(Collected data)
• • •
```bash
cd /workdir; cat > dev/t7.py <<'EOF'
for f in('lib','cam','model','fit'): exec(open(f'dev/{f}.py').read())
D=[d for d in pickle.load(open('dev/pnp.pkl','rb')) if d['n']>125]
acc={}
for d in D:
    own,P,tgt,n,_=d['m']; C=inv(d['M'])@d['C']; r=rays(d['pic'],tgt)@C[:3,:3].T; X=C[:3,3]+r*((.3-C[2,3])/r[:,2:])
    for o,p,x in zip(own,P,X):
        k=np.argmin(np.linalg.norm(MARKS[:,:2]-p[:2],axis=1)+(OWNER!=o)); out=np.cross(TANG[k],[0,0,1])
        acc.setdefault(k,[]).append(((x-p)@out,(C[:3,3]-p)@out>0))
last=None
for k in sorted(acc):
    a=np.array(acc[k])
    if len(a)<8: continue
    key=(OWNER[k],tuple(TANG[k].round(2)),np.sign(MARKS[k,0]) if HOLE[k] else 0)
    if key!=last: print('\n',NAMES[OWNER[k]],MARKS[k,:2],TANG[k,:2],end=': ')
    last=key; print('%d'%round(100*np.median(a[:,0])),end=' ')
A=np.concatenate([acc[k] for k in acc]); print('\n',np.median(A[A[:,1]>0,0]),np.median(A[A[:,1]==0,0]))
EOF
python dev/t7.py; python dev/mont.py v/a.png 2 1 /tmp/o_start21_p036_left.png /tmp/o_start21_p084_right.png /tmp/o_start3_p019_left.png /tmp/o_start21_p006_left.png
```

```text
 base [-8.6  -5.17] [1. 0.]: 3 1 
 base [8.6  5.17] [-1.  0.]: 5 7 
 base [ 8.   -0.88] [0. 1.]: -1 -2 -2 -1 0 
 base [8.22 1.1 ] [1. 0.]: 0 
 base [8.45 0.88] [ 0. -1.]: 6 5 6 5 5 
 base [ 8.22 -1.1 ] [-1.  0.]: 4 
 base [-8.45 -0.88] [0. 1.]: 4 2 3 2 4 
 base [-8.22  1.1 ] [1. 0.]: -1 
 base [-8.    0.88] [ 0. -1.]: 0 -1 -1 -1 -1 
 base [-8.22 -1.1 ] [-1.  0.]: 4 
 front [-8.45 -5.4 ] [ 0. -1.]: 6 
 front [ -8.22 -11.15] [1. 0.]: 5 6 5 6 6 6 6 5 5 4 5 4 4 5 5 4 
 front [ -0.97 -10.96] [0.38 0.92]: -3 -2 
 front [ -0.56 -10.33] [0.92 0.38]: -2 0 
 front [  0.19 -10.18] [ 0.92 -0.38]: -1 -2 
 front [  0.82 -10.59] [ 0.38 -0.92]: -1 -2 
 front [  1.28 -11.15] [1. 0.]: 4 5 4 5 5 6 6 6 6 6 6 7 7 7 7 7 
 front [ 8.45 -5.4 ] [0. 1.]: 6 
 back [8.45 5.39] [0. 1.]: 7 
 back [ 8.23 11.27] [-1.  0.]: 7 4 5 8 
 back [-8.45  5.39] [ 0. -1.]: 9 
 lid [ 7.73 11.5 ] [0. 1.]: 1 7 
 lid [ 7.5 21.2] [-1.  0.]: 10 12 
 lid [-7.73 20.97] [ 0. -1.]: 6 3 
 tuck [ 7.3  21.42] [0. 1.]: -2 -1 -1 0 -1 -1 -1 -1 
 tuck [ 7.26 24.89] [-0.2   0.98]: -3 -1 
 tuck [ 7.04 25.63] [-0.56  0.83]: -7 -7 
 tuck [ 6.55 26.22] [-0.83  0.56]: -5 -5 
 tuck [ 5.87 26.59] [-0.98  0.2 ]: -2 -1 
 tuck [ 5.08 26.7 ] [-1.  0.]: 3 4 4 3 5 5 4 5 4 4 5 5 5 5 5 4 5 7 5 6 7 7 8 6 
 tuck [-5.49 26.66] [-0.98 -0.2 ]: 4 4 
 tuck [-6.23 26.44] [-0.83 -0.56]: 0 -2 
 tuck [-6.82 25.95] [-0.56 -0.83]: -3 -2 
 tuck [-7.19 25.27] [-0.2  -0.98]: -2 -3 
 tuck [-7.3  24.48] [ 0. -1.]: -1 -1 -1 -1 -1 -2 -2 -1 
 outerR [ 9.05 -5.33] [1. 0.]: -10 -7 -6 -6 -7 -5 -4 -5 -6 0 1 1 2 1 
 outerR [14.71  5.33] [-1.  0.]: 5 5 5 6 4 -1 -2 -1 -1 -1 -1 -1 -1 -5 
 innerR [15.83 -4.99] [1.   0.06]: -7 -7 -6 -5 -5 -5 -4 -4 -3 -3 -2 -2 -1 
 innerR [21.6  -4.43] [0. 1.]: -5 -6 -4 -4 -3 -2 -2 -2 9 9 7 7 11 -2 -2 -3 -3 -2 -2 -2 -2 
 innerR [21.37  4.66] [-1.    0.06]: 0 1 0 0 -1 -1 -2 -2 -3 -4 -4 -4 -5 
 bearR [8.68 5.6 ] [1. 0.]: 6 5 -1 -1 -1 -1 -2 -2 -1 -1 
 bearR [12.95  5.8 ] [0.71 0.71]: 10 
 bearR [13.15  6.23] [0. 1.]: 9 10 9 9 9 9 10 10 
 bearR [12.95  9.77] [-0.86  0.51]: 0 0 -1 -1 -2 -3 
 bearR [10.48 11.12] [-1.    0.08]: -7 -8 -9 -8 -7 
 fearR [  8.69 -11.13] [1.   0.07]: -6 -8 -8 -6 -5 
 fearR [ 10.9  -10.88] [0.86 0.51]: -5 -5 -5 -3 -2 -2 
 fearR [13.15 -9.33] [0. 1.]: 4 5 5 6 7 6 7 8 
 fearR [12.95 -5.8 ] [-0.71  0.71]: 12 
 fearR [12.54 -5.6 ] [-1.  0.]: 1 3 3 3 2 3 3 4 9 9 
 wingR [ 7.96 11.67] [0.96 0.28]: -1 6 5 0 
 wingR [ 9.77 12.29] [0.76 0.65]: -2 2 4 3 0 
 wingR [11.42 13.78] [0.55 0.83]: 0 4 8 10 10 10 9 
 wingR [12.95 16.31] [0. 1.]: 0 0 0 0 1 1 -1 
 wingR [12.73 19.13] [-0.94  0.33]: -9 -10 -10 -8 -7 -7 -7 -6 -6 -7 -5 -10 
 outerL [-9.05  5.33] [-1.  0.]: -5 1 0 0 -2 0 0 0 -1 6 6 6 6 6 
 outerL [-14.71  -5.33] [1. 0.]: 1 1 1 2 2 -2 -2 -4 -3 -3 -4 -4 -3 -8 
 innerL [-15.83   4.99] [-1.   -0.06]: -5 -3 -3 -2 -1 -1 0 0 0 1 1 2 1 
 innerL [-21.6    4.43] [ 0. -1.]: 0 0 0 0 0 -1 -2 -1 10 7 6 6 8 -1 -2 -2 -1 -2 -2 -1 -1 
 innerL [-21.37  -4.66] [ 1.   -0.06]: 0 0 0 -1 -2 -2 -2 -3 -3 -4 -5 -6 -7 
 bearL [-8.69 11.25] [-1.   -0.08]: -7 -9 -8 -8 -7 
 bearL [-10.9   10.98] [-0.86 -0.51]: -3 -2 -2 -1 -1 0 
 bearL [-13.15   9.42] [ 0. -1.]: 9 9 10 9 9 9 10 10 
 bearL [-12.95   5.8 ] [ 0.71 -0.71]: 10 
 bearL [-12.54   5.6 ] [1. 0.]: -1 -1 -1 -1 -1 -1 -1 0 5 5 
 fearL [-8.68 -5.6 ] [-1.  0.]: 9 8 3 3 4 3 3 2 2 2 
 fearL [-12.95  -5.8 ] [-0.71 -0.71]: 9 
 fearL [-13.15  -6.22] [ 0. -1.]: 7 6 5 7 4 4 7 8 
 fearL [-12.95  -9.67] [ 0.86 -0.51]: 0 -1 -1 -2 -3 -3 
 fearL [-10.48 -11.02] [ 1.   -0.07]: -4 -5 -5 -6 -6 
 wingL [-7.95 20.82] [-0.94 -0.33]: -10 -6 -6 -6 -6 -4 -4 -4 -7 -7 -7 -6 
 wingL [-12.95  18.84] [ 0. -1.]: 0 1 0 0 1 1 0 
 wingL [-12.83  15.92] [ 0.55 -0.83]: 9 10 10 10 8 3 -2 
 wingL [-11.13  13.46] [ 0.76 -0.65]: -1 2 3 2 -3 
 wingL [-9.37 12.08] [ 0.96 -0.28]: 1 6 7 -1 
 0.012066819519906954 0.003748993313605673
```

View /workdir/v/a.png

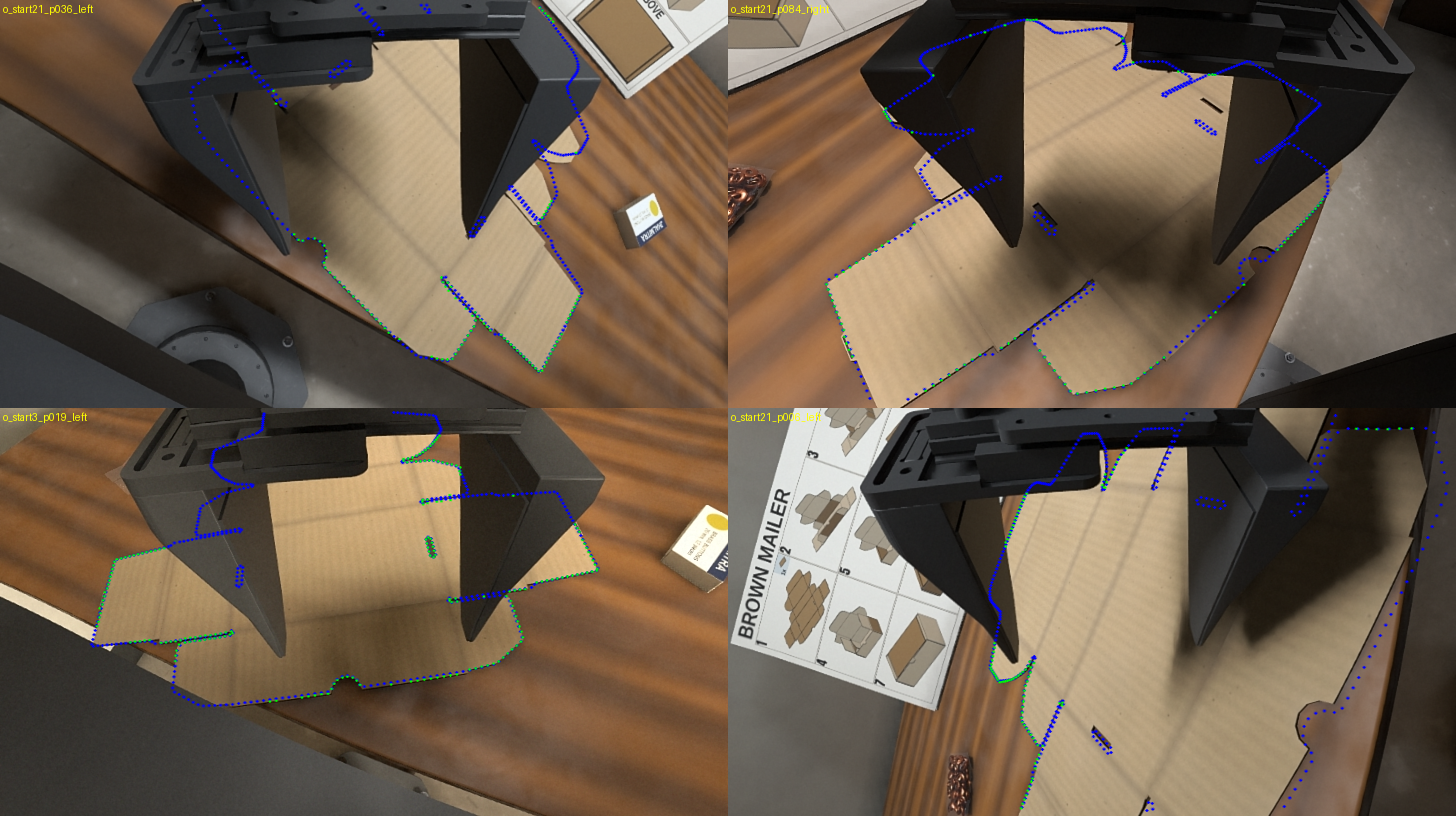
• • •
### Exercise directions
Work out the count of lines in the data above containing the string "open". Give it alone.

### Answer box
2